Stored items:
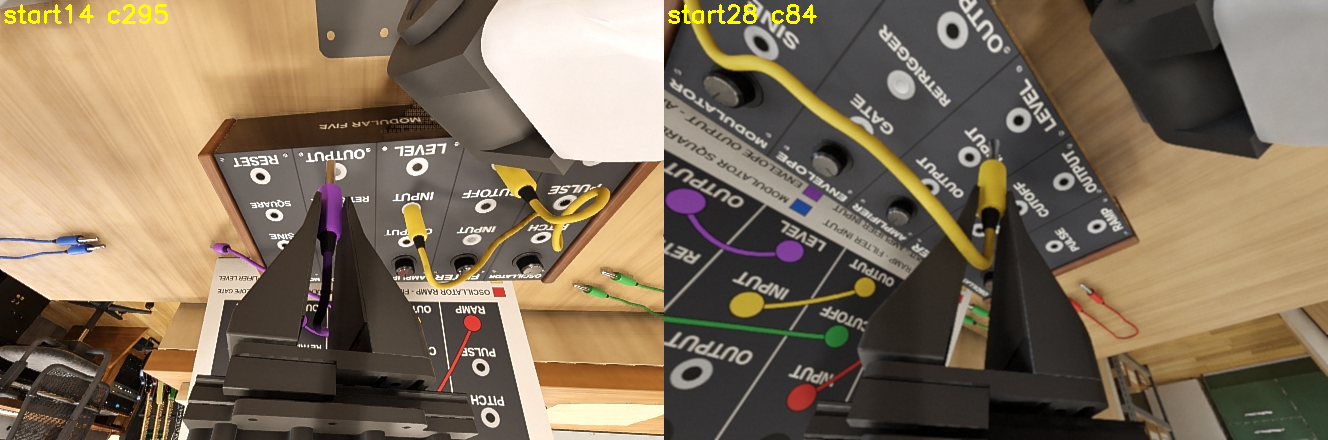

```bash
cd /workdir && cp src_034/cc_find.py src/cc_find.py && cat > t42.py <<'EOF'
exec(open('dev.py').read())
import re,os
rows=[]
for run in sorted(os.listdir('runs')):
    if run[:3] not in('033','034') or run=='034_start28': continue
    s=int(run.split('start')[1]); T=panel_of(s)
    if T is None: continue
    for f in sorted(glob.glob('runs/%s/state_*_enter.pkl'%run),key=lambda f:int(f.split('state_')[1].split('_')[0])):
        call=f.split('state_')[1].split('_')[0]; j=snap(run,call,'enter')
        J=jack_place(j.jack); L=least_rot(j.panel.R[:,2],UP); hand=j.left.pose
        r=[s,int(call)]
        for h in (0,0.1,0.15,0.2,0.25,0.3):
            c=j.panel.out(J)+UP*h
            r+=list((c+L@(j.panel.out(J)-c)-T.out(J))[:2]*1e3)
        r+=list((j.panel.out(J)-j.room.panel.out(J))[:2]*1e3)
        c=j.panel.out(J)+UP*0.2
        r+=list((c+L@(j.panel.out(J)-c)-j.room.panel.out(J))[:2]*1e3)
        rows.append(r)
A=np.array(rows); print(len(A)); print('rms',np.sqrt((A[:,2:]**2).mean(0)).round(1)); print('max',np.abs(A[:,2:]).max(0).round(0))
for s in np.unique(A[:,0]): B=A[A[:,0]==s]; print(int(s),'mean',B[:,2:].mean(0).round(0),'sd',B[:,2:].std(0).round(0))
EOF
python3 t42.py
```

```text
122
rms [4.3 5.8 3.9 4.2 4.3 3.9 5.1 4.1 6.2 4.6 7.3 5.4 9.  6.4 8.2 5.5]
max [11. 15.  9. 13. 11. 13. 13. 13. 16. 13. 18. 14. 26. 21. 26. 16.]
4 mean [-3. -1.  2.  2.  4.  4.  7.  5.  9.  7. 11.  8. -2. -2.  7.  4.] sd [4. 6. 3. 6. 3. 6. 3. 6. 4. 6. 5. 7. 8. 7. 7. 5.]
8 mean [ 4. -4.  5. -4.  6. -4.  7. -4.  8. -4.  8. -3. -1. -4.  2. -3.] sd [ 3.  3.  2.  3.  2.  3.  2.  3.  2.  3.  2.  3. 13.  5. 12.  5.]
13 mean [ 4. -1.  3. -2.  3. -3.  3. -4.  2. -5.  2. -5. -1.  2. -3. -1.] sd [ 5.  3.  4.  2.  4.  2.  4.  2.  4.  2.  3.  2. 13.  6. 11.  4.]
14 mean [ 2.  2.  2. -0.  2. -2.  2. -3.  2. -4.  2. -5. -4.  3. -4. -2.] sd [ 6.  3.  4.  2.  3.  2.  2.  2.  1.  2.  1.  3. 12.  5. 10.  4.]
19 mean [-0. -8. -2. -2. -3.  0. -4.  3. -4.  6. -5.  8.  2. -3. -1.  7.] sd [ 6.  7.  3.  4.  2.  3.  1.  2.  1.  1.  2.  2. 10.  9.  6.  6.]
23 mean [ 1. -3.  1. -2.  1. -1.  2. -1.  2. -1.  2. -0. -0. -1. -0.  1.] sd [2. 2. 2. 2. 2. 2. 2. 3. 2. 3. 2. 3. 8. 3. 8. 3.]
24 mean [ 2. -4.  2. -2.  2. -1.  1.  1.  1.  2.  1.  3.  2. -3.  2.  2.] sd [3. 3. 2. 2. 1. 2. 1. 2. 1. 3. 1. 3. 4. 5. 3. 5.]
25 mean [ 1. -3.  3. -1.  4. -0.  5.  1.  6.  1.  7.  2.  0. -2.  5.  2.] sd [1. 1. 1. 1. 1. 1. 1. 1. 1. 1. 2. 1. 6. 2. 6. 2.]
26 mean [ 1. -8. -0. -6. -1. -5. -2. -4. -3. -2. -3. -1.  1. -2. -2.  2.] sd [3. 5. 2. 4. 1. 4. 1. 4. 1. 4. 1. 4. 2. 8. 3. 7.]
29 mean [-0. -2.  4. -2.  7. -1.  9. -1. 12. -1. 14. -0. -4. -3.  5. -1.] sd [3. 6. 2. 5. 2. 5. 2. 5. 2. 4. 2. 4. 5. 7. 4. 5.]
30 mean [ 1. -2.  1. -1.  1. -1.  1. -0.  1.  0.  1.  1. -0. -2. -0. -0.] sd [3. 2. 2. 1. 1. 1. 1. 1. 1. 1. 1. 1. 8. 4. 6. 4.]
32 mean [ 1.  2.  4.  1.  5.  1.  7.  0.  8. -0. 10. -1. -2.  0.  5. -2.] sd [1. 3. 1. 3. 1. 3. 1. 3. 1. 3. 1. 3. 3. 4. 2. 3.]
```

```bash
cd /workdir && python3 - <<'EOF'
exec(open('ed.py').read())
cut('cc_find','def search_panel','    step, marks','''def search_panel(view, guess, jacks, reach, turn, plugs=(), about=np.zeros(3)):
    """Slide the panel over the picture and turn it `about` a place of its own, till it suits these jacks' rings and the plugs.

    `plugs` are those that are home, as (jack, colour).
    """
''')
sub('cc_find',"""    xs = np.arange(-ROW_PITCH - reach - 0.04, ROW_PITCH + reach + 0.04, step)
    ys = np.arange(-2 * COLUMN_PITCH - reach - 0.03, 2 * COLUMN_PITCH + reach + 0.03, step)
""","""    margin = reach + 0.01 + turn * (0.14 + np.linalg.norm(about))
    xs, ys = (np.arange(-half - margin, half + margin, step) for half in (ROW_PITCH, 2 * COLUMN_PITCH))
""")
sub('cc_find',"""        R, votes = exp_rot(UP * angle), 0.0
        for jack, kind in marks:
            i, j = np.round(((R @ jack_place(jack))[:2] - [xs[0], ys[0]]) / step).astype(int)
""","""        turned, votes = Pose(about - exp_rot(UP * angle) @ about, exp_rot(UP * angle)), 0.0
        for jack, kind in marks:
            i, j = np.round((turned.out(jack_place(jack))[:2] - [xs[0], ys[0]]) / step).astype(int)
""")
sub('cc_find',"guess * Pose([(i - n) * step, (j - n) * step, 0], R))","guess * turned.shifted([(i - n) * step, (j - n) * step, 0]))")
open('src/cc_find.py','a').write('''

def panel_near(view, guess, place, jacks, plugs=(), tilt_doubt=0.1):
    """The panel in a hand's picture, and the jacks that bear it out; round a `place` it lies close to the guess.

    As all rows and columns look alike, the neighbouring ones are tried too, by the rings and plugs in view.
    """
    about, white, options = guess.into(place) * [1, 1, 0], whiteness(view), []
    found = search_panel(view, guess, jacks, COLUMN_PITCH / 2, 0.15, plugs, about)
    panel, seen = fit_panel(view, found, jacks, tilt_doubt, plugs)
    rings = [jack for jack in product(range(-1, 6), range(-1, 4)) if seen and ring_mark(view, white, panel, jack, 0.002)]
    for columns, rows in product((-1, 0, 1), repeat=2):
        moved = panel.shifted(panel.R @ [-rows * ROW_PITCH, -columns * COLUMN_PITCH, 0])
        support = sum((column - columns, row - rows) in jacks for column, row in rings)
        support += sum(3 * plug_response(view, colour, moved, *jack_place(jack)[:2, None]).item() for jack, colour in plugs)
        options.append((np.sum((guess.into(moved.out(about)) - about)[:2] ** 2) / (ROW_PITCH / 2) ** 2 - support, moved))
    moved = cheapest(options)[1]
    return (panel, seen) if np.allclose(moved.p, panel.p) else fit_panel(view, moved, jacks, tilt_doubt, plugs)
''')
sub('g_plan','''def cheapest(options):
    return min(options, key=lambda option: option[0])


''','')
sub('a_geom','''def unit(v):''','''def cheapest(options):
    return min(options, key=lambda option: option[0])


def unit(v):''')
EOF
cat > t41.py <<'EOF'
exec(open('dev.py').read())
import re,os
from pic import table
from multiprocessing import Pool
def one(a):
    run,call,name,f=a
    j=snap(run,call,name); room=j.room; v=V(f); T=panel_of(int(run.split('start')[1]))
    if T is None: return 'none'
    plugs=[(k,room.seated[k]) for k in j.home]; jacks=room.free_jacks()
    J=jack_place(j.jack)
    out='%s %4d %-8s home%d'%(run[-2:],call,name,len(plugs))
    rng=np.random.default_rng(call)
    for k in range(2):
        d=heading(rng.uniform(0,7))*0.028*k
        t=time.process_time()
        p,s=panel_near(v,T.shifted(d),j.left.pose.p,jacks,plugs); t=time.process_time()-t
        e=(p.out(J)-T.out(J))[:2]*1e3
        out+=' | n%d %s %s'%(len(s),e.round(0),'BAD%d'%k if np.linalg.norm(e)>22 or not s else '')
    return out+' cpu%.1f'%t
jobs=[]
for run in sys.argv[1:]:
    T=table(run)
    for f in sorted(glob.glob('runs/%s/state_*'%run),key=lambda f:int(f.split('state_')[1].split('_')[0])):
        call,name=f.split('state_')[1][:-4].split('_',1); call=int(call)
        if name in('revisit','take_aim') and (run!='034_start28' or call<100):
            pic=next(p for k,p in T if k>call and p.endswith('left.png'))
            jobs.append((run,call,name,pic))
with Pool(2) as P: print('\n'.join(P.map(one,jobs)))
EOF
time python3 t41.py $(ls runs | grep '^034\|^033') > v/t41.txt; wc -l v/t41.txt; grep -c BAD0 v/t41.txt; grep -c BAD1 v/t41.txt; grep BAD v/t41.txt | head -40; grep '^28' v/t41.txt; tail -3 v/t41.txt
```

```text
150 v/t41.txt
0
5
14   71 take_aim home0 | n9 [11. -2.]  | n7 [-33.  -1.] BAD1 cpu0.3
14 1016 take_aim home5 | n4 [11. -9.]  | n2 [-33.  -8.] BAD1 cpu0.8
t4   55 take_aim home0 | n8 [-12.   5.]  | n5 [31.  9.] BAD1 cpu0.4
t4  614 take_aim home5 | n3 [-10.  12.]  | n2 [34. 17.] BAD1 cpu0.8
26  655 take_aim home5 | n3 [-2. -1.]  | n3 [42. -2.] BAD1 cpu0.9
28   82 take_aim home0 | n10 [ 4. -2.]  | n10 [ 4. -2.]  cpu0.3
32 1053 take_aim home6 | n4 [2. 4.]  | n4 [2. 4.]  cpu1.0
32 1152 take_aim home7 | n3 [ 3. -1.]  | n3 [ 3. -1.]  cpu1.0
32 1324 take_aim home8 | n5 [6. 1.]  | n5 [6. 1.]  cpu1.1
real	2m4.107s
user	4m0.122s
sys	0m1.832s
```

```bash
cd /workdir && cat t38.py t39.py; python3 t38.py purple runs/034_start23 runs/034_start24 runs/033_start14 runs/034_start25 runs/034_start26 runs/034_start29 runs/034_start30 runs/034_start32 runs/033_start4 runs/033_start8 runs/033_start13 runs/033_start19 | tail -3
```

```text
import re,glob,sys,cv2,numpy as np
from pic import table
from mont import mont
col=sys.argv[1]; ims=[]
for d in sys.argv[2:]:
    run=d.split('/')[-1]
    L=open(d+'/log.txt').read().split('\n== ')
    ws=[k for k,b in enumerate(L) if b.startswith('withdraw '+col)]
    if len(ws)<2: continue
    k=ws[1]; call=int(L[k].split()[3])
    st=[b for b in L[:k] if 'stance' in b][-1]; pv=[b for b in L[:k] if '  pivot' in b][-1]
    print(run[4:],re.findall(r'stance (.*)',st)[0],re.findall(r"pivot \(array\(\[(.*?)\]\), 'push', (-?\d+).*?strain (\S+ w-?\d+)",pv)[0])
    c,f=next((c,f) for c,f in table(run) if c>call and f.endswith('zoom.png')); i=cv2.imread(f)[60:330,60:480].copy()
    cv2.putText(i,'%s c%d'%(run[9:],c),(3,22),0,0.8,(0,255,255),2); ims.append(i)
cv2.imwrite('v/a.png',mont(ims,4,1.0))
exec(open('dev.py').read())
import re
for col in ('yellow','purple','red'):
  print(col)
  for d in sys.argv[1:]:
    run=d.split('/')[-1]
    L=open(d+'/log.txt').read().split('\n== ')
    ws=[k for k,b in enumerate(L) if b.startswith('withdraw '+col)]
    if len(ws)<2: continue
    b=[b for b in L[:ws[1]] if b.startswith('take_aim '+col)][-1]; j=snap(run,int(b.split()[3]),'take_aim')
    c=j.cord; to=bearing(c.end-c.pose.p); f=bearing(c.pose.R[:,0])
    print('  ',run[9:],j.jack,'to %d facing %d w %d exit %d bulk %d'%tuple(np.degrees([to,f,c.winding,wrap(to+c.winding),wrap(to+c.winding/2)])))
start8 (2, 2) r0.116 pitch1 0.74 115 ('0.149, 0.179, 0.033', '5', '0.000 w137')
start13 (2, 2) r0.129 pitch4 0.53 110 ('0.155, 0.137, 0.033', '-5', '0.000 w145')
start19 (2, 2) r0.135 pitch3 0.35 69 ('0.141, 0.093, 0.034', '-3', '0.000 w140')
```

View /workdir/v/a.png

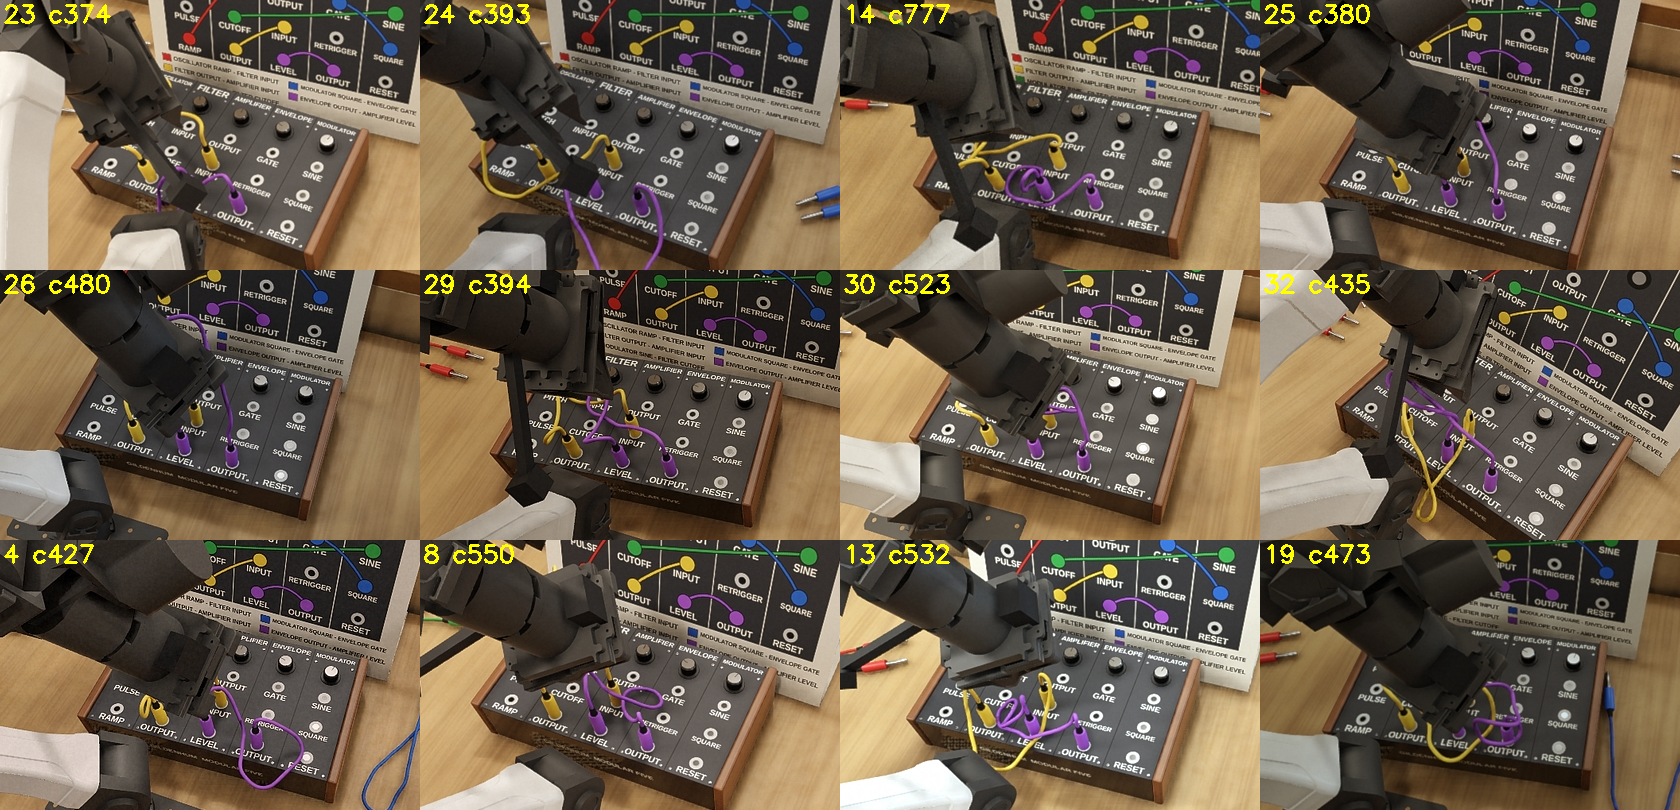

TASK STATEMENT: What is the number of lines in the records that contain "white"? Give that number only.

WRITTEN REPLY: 2